Ему выдавался лист бумаги, огромный, точно карта мира, и по этой карте Мирон ползал, населяя ее обитателями. Он рисовал пальцами, ладонями, обрывками бумаги, сломанными кисточками – всем, что подворачивалось под руку. По вечерам его, перепачканного с ног до головы, оттирали с мочалкой – и это было единственное, что омрачало счастливый день.

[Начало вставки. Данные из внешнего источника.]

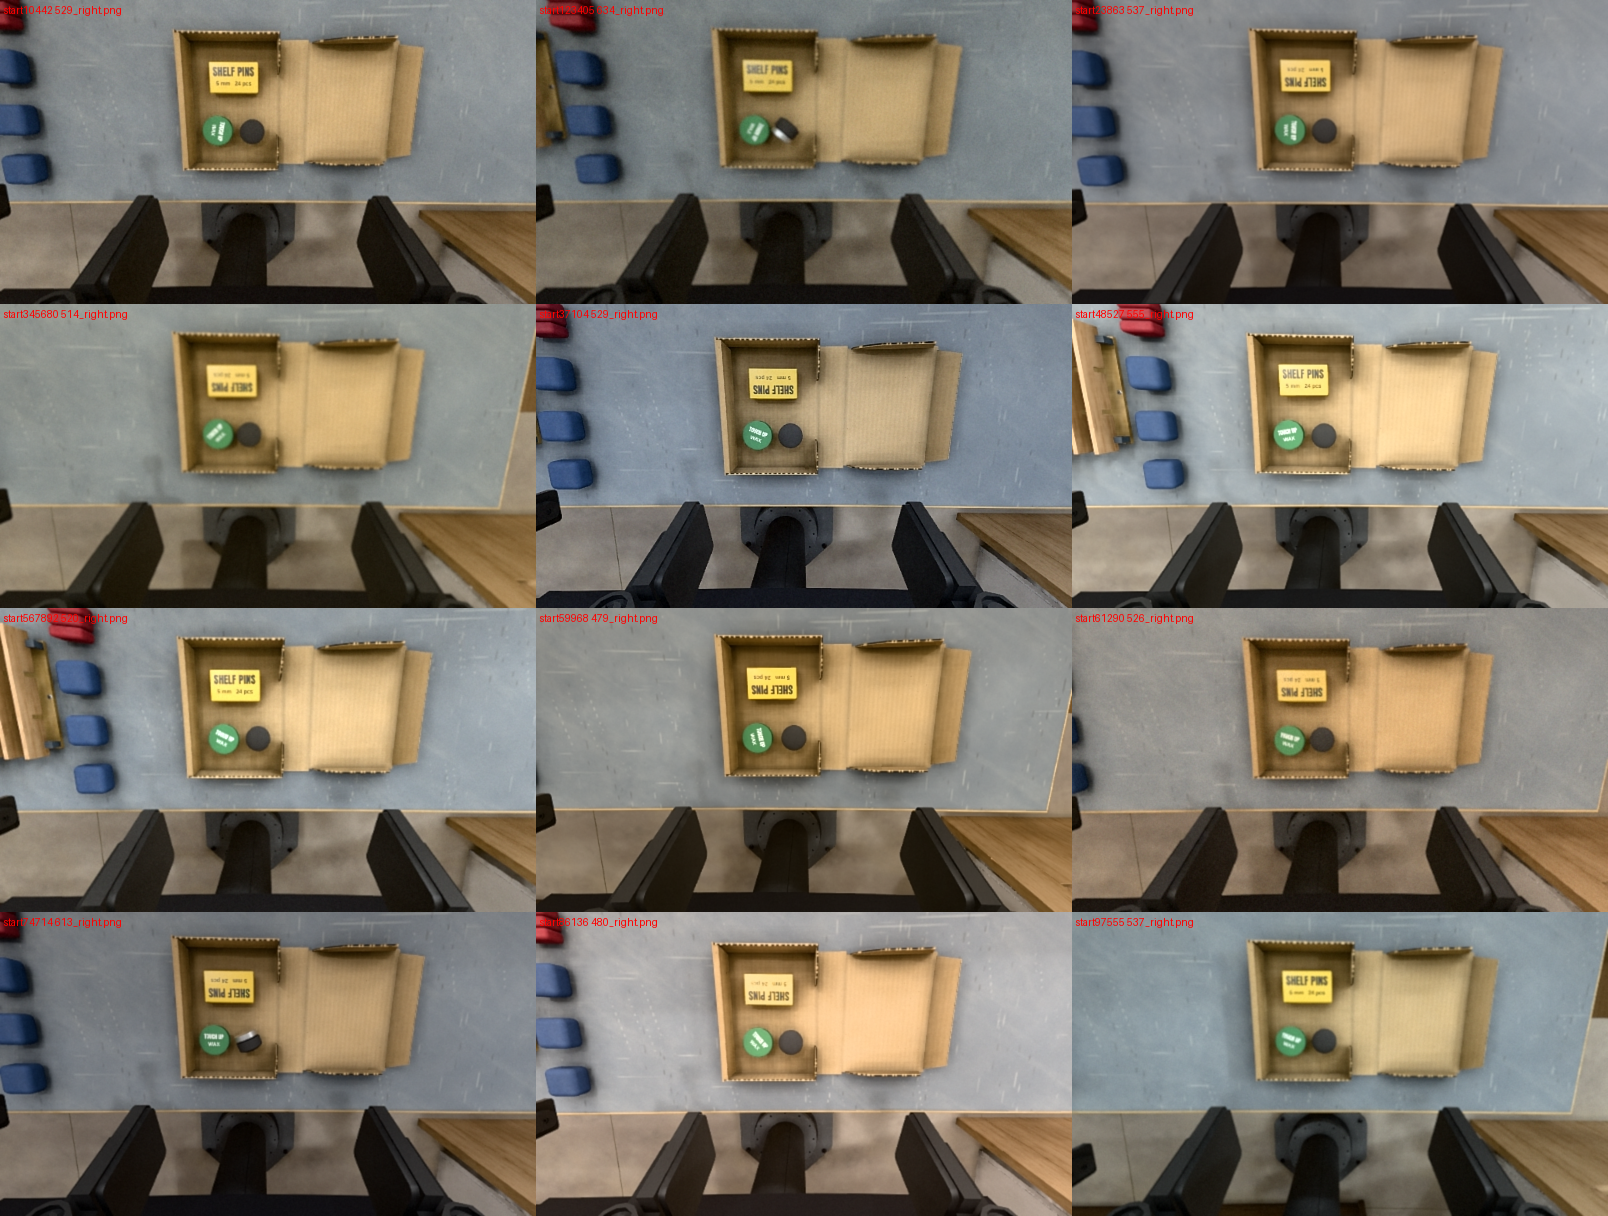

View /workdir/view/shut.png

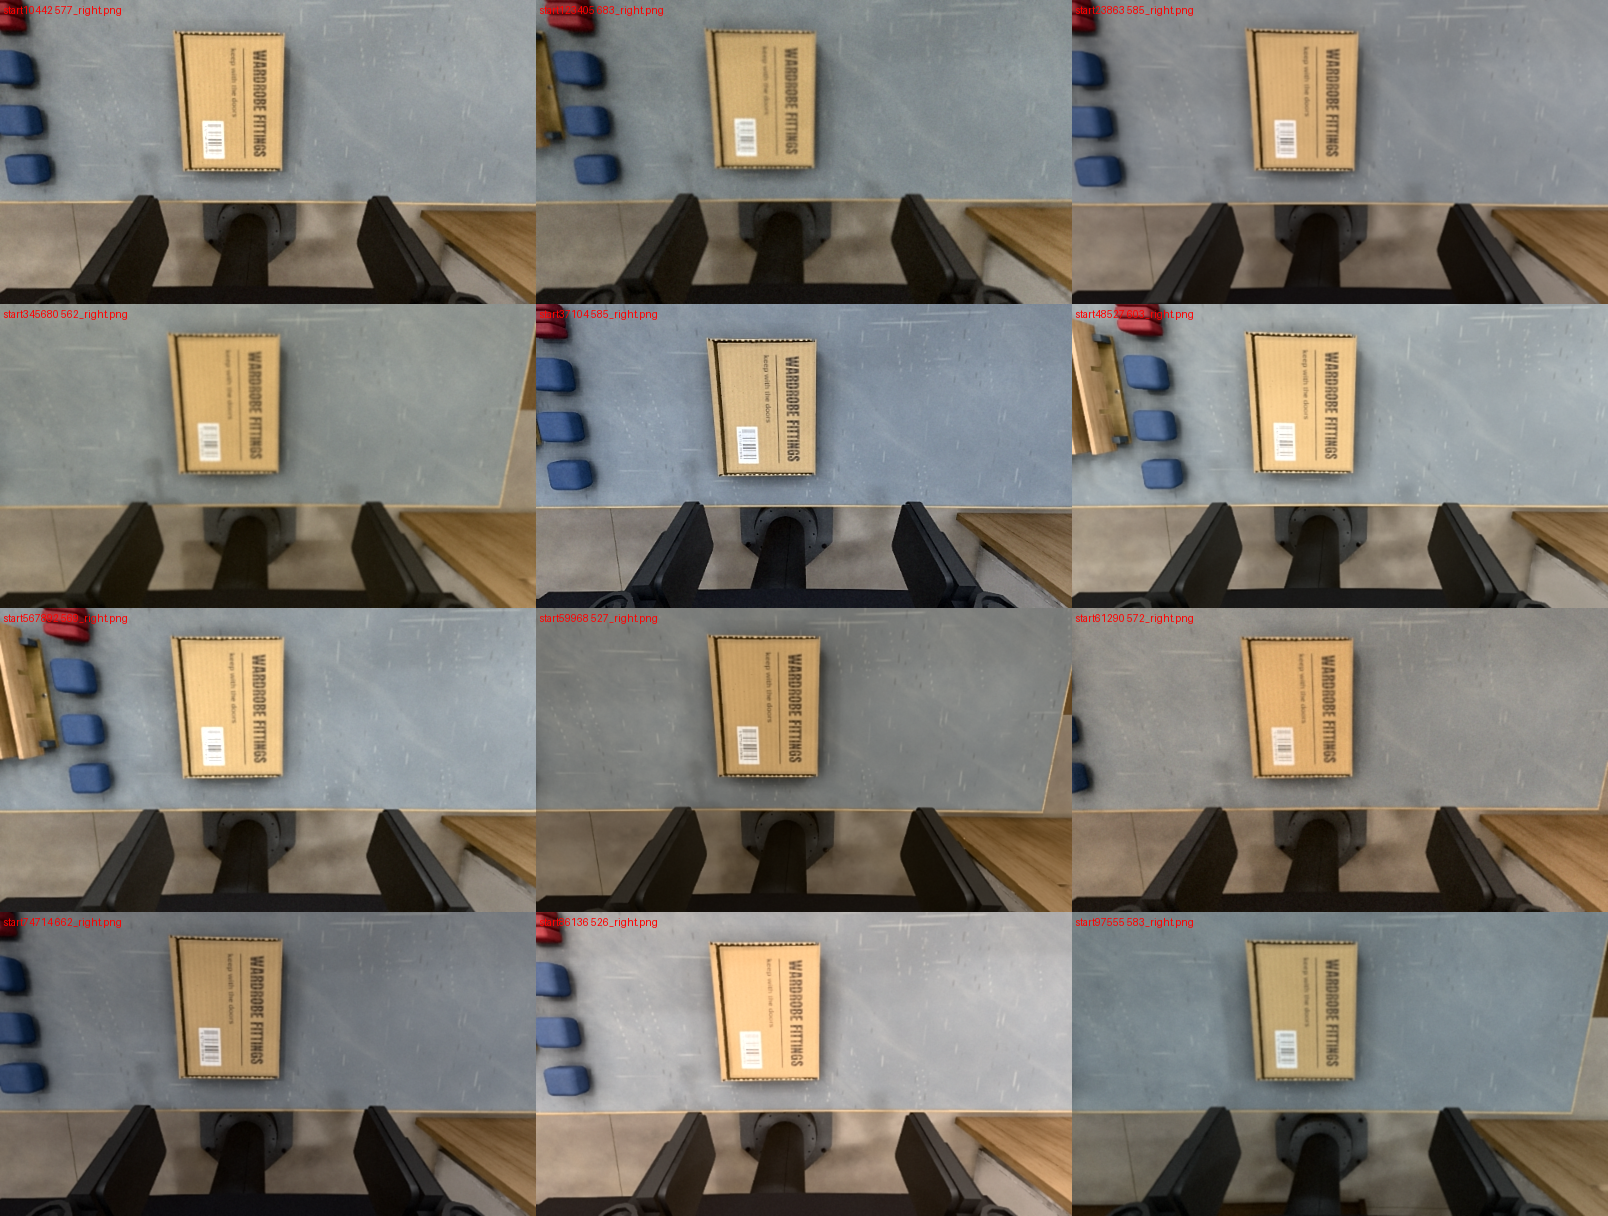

Когда он стал постарше, ему открылся мир художественных альбомов с репродукциями. У отца была собрана приличная коллекция, и маленький Мирон впитывал вперемешку и Рембрандта, и Веласкеса, и Энгра, и Гойю, и Буше с Фрагонаром, и Сутина с Эгоном Шиле. Из этого живописного винегрета он выхватывал то, что ему нравилось; так, бесконечно долго мог разглядывать крошечную девочку в очень пышной юбке, в окружении хлопочущих женщин, глядящую с улыбкой прямо на него, Мирона, и мужчину в алом плаще, взмахивающего рукой на скакуне, поднявшемся на дыбы. Позже полюбил удивительную иллюзию, в которую погружали его импрессионисты: приблизишь лицо к альбомному листу – и окунешься, будто в траву, в пеструю разносортицу мазков; а вынырнешь из нее, отстранишься – и пестрота упорядочится, выйдут тебе навстречу из этой невнятицы люди, проступят улицы, речка, лодки и стога на лугу… Мирону это волшебство напоминало их походы в оперу с мамой: тот самый момент, когда звуки настройки инструментов, вся эта безумная какофония оркестра стихает – и из тишины является музыка.